Source >> ecosocialist.scot
Winning support
In a week of meetings and events in Madrid, Brussels, Paris, London, Oxford, Glasgow and Grangemouth, Leonidas Iza and his co-authors, Andres Tapia and Andres Madrid, won support from MEPs, British MPs, trade unionists, peasants, climate justice activists, academics, migrants and many others, for a Yes vote in Ecuador’s August referendum.
Iza was a central figure in the Indigenous-led uprising of October 2019, triggered by the removal of fuel subsidies and therefore a sharp rise in the cost of living. He was then elected President of CONAIE, the Confederation of Indigenous Nationalities of Ecuador, the most powerful movement of its kind in Latin America. In that role, he led the follow-up national stoppage, or paro, of June last year. That closed down the country for even longer, 17 days in all, and expanded the list of demands. Alongside opposition to a broader range of neo-liberal policies, mandated by the International Monetary Fund, the Indigenous movement and its allies put at the centre of their struggle the need to halt oil drilling and mining on protected, sensitive and Indigenous land. On both occasions, they forced the government to negotiate and won significant concessions, but not enough.
This August’s referendum, which includes the question on stopping oil drilling in three oil fields known as Block 43, in the Yasuni, and another on limiting mining near the capital, Quito, is in effect a continuation of the 2019 and 2022 struggles. It brings together environmental campaigners with the Indigenous communities and other social movements that staged those insurrections, in a National Anti-mining Front. This combination is itself a significant, if tentative, achievement. The relationship of the Indigenous leaders and mass movement that led the insurrections, with the NGO left that has tended to dominate the environmental movement, has sometimes been difficult in recent years.
Biodiversity hotspot
As Iza and his colleagues repeated many times on their European tour, the campaign for Yasuní is not just about saving one of the most biodiverse spots on the planet. Of course, it is that too. The Yasuni National Park comprises 9,823 sq. kms of rainforest (almost half the size of Wales) in the Ecuadorean Amazon, just 200 kms from Quito and bordering the eastern range of the Andes. Perhaps because it was one of the few places that never froze over during the last ice age, it is one of the most biodiverse areas in the world, possibly the most biodiverse. Botanists have recorded 685 species of tree in one hectare of the Yasuni. That is more than in all of the United States and Canada. The same hectare also contains about 100,000 species of insects, again similar to the total number for North America. The Yasuni National Park is also home to Ecuador’s two Indigenous peoples living in voluntary isolation, the Tagaeri and the Taromenane. The pressure from oil companies operating on the edges of their territory has already resulted in three massacres, putting their survival in jeopardy.
A novel initiative for mitigation
At the same time, the campaign for a Yes in the referendum has a broader international significance, because it revives one of the world’s most original proposals for mitigating climate change.

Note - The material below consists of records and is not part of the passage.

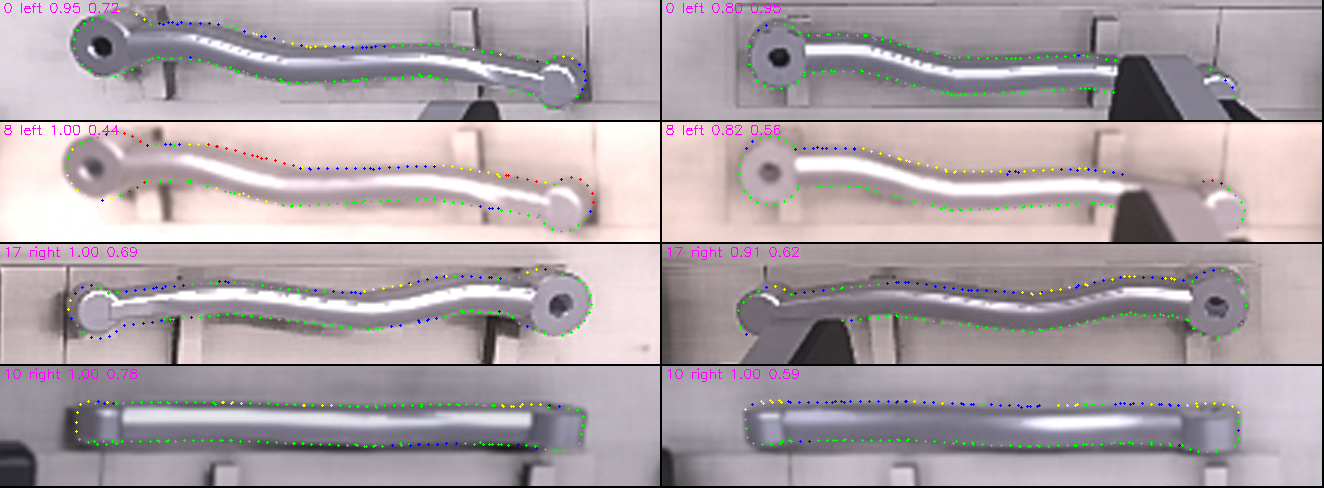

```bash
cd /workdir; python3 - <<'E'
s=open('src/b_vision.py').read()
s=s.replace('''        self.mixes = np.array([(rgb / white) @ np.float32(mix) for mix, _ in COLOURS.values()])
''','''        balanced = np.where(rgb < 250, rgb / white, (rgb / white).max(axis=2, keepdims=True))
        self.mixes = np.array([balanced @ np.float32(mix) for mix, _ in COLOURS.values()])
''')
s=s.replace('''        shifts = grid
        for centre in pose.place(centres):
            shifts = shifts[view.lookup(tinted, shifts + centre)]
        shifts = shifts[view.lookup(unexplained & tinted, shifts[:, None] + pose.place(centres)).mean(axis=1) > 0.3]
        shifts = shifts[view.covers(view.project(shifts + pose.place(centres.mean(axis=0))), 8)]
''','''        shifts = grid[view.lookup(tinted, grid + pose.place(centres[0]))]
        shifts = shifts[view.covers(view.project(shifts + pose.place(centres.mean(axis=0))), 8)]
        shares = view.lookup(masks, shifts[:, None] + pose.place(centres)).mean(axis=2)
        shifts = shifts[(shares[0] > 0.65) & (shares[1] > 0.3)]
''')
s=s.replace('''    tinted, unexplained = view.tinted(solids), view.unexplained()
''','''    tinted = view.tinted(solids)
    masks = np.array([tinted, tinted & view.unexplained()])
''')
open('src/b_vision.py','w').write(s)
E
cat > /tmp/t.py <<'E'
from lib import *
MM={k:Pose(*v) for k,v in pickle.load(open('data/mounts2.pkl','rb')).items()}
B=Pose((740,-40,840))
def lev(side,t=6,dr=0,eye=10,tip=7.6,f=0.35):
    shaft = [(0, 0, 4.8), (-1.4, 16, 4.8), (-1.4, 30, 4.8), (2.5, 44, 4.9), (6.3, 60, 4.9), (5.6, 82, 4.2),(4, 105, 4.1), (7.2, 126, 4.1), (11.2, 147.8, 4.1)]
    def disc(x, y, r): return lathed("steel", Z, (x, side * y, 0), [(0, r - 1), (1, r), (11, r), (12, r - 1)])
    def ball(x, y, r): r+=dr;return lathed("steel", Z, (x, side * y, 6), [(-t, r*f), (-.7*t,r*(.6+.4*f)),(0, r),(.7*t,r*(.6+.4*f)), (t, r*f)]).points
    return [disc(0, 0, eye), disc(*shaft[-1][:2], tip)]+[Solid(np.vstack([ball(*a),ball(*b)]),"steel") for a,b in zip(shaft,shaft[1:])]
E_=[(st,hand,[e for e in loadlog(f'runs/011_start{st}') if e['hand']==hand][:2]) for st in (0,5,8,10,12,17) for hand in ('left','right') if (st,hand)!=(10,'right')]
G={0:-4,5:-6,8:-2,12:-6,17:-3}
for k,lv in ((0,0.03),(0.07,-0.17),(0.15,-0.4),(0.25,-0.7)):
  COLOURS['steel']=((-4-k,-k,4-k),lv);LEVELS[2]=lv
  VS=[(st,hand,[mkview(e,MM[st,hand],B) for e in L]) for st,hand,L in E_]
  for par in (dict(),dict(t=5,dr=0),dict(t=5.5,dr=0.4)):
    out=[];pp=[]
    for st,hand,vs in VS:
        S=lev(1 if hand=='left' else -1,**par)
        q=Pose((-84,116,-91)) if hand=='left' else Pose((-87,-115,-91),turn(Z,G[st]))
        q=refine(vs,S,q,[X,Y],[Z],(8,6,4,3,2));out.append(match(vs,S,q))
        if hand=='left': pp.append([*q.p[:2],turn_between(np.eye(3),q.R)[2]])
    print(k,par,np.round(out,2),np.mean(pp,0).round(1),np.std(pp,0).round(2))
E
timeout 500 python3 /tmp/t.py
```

The Yasuni ITT Initiative was launched by the progressive government of Rafael Correa in 2007, during its early, more radical phase. It was based on proposals coming from Indigenous communities in Ecuadorean Amazonia and some environmental NGOs. It proposed leaving in the ground the 20 percent of Ecuador’s oil reserves that had been identified in the Ishpingo, Tambococha and Tiputini oil fields, known as ITT or Block 43, most of which lay beneath the Yasuni National Park. In return, the rich countries would pay Ecuador for not exploiting those reserves. US$3.6 billion over 13 years was what the Correa government was asking for, in public and private sector contributions, when it took the Yasuni ITT initiative to the UN General Assembly in 2007, and to COP15 in Copenhagen two years later, where it formed a central plank of the proposals put forward by the ALBA alliance led by Bolivia, Cuba and Venezuela. That amount was calculated as 50 percent of the money the country would make if it did exploit those reserves. This was emphatically not conceived as compensation or as any kind of offset, nor was the money to be obtained through any sort of carbon market, as Alberto Acosta, Correa’s first energy minister and an architect of the Initiative, repeatedly insisted. The idea was not to leave the oil in the ground beneath the Yasuni National Park in exchange for some northern polluters being allowed to continue their business as usual; on the contrary, the rich countries should pay as part of their responsibility to cut global emissions.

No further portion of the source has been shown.